4. Elastic Inference and Persistent Storage
- AWS Elastic Inference enables the attachment of fractional GPU resources to EC2 or SageMaker for inference workloads, driving down costs by avoiding full GPU allocation.
- AWS EFS (Elastic File System) is used to provide persistent, shared storage for model artifacts, allowing services like Batch and Lambda to efficiently access large files without repeated downloads.
- AWS EFS allows mounting persistent file systems across services.
Model Optimization and Compatibility
- Model optimizers such as ONNX (Open Neural Network Exchange) and Intel’s OpenVINO can compress and optimize machine learning models for efficient inference, enabling CPU-only deployment with minimal loss of accuracy.
- ONNX helps convert models to a format that is interoperable across different frameworks and architectures, which supports serverless environments like Lambda.
Emerging and Alternative Providers
1. Cortex
- Cortex is an open source system that orchestrates model training, deployment, and scaling on AWS, including support for spot instances and potential for scale-to-zero, reducing costs during idle periods.
- Cortex aims to provide SageMaker-like capabilities without the additional premium and with greater flexibility over infrastructure management.
2. Other Providers
- PaperSpace Gradient and FloydHub are additional providers offering ML model training and deployment services with cost-competitive offerings versus AWS.

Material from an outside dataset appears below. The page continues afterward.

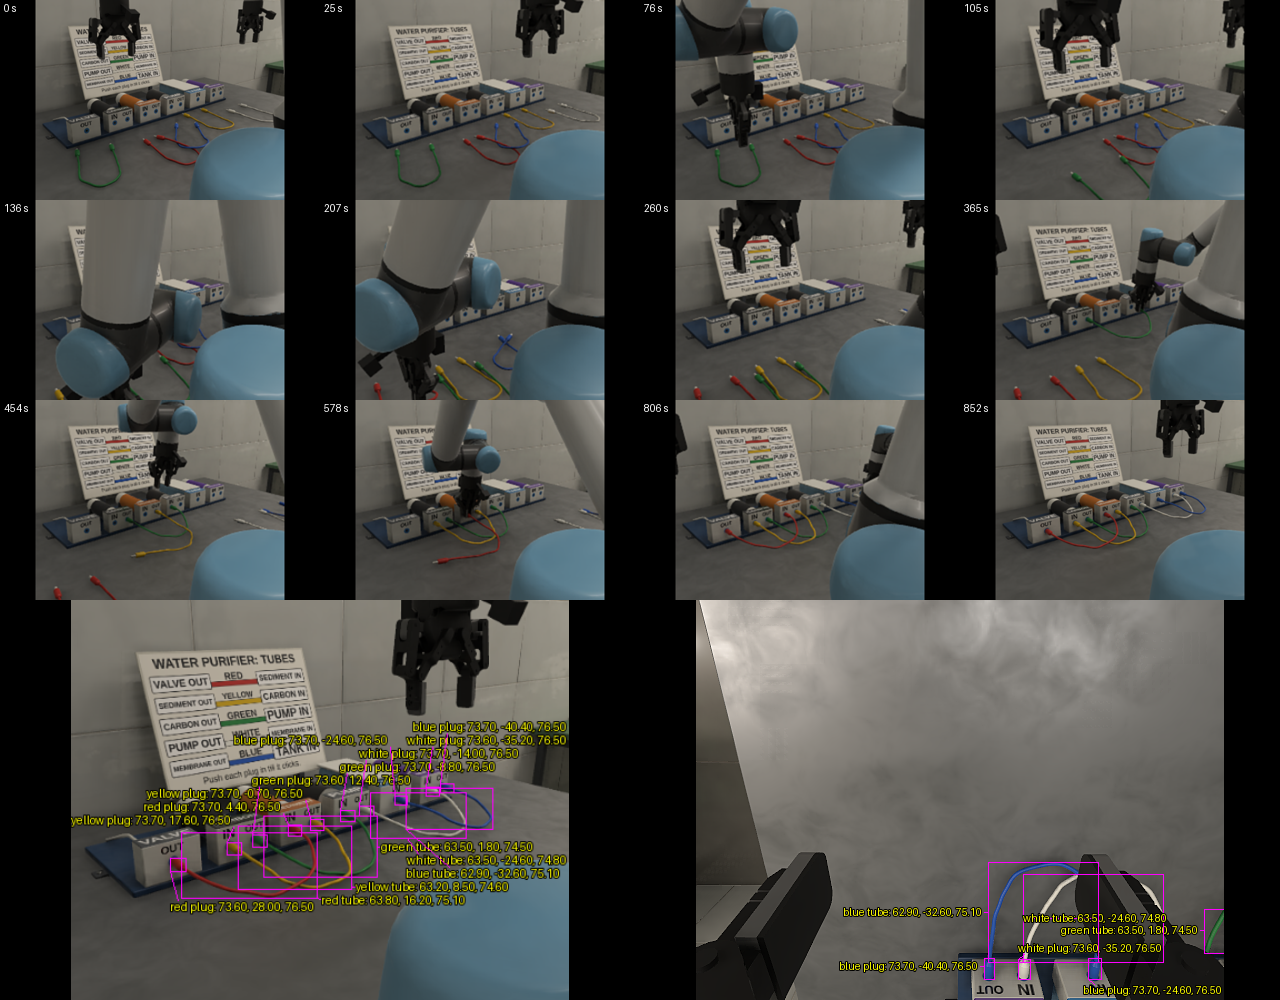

- PaperSpace is highlighted as significantly less expensive than SageMaker and Batch, though AWS integration and ecosystem breadth may still steer users toward AWS-native solutions.
Batch and Endpoint Model Deployment Scenarios
- If model usage is rare (e.g., 1–50 times per day), batch approaches such as AWS Batch are cost-effective, running containerized jobs as needed and then shutting down.
- For customer-facing applications requiring consistently available models, endpoint-based services like SageMaker, GCP Cloud ML, or Cortex are more appropriate.
Orchestration and Advanced Architectures
- Kubernetes and related tools can be used to orchestrate ML models and complex pipelines at scale, enabling integration of components such as API gateways, serverless functions, and scalable training and inference systems.
- Tools like KubeFlow leverage Kubernetes for deploying machine learning workloads, but require higher expertise and greater management effort.